24. A compound or a composition according to claim 23, further characterized in that said perfume is selected from undecylenic aldehyde, gamma-undecalactone, heliotropin, gamma-dodecalactone, p-anisic aldehyde, para-hydroxy-phenyl-butanone, cimal , benzylacetone, alpha-ionone, pt bucinal, damascenone, beta-ionone and methyl-nonyl-ketone, and mixtures thereof.

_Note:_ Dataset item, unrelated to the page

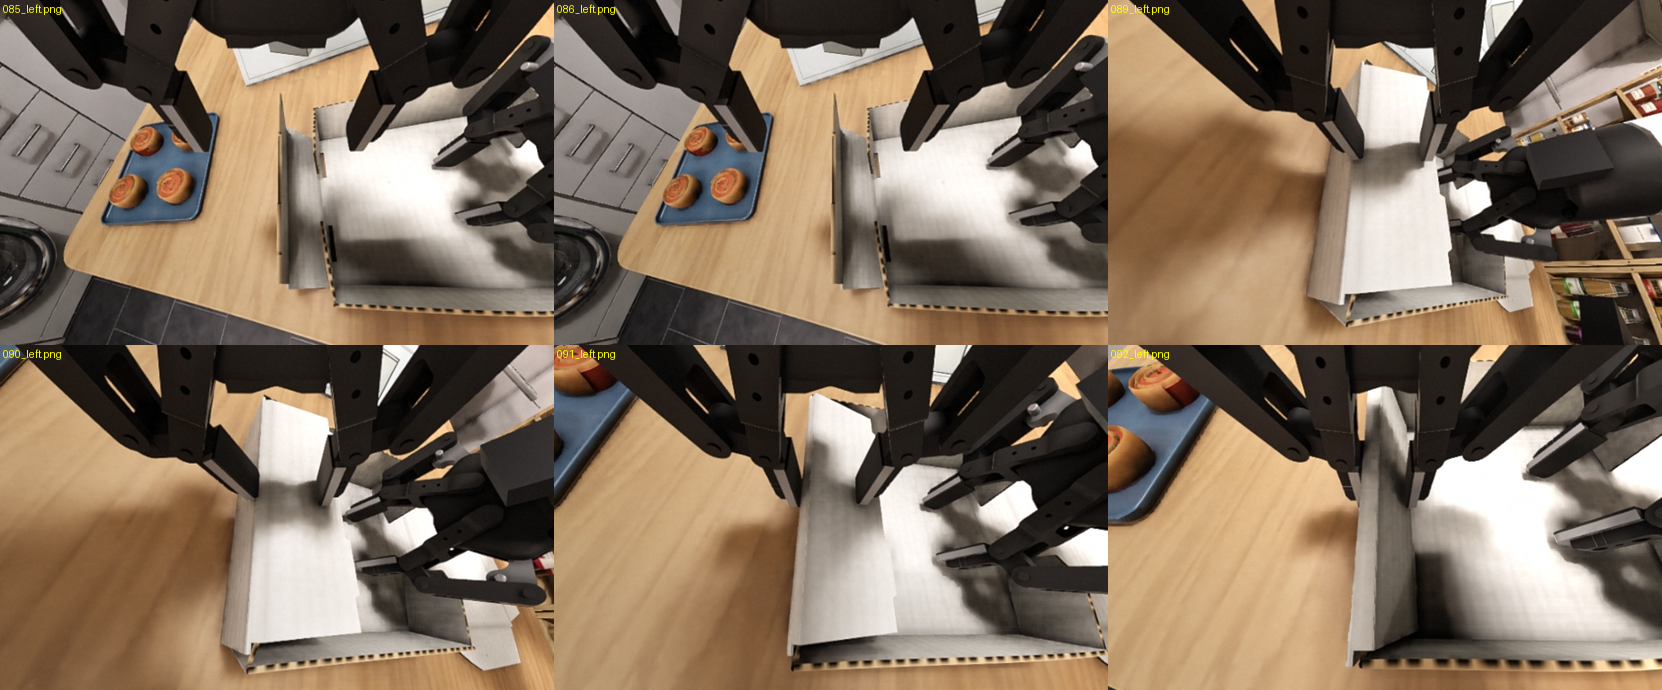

25. A method of delivering residual fragrance to a surface, comprising the steps of contacting said surface with a reaction product between a primary and / or secondary amine compound and an active component selected from an aldehyde. or a ketone and mixtures or composition thereof as defined in any of claims 1-24, and then contacting the treated surface with a material, so that the amine-type reaction product is released.

26. A method according to claim 25, further characterized in that said material is water.

27. The use of a compound as defined in any of claims 1-15 or 18-24, for the manufacture of a composition for supplying residual active compound on a surface on which it is applied.

28. The use according to claim 27, wherein said surface is a fabric.